Constituency details
- Country: India
- Region: Central India
- State: Chhattisgarh
- Assembly constituencies: Kota Lormi Mungeli Takhatpur Bilha Bilaspur Beltara Masturi
- Established: 1952
- Reservation: None

Member of Parliament
- 18th Lok Sabha
- Incumbent Tokhan Sahu MoS in Ministry of Housing and Urban Affairs
- Party: BJP
- Alliance: NDA
- Elected year: 2024
- Preceded by: Arun Sao, BJP

= Bilaspur Lok Sabha constituency =

Lok Sabha Constituency in Chhattisgarh

Bilaspur is a Lok Sabha parliamentary constituency in Chhattisgarh.

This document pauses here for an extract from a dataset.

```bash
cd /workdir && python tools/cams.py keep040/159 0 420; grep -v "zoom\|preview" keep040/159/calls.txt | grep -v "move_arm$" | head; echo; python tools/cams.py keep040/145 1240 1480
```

== Bilaspur-Durg-Raipur Lok Sabha constituency ==
During the 1951-52 Lok Sabha elections, Bilaspur, Durg and Raipur formed a joint parliamentary constituency. This arrangement continued until the 1956 delimitation, when the areas were separated into present three distinct constituencies.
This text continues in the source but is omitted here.